Jose F. Lacaba, born in1945, is the youngest of the three poets. He wrote journalism in English in the sixties, having abandoned college and gone to work as a copy editor and proof-reader at the Philippines Free Press. His Days of Disquiet, Nights of Rage is an on-the-ground narrative of the protest demonstrations and riots that preceded the imposition of martial law in 1972. He was detained for two years during the Marcos dictatorship for his political and labor activism. Among his scripts are those for three of Lino Brocka’s best films, My Country, Jaguar and Orapronobis, and films by other highly regarded directors of the New Wave. He has received much public recognition for his screenwriting, including the Aruna Vesedev Lifetime Achievement Award in 2008.  His first book of poems, Ang Mga Kagilagilalas na Pakikipagsapalaran ni Juan de la Cruz (The Amazing Adventures of Juan de la Cruz), came out in 1979. Having begun with poems in fixed forms or comic internal rhyming or both, he has become freer in recent work, which evokes the texture of daily life in the megacity. His disillusioned irony, his moral realism, underplays his sympathies.

Rio Alma came from a family of peasant farmers in the province of Bulacan, near Manila. His collection of criticism Ang Makata sa Panahon ng Makina (The Poet in the Age of Machines) is one of the founding works of modernist criticism in Tagalog. Professor Emeritus in the Department of Filipino and Philippine Literature, he is well known as a scholar in the national language and a promoter of literature in it. His poetry covers a broad range of forms, and is often exuberant in expression and passionate in its sympathy for the poor and the working class. His earlier ranged from expansive free verse to sonnets, but his more recent work emphasizes formal convention.

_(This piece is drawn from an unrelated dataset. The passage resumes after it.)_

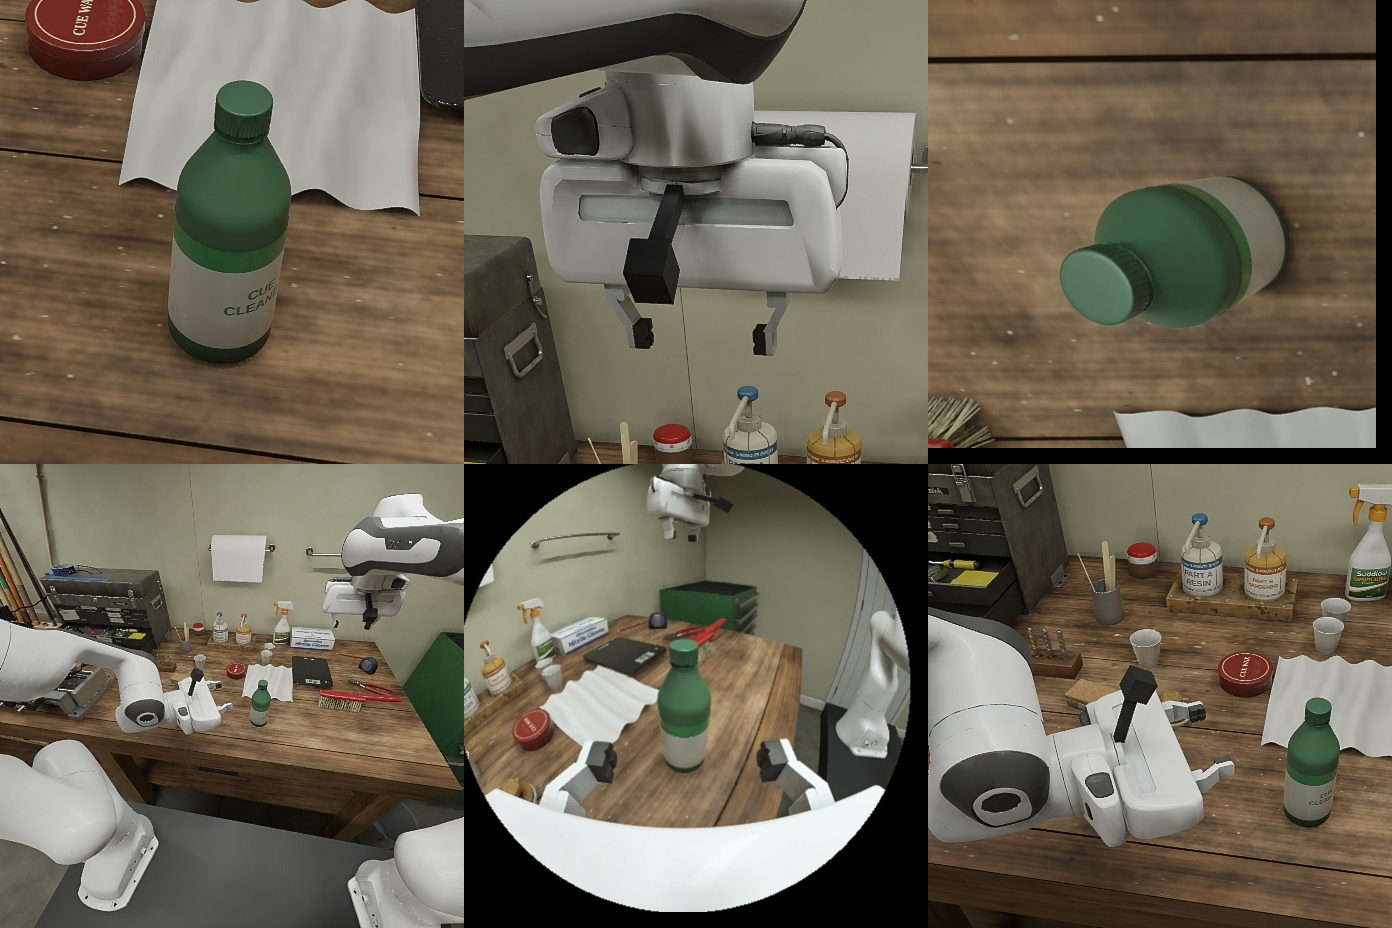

He is prolific, and his indispensable work looms large in Tagalog poetry produced since the sixties.

Robert Nery was born in the Philippines and has lived in Manila, in Cagayan de Oro City and on the island of Camiguin in the Southern Philippines. He now lives in Australia. He was editor for a year of Photofile, the journal of the Australia Centre for Photography, and published film reviews until he began making films. He has made two feature-length non-fiction films, Black Nazarene and In 1966 The Beatles Came To Manila. In 2010, with the help of three other artists, he showed a large installation work If On A Tropic Night – about Philippine history and the Cold War ­– at the Casula Powerhouse Art Centre, near Sydney.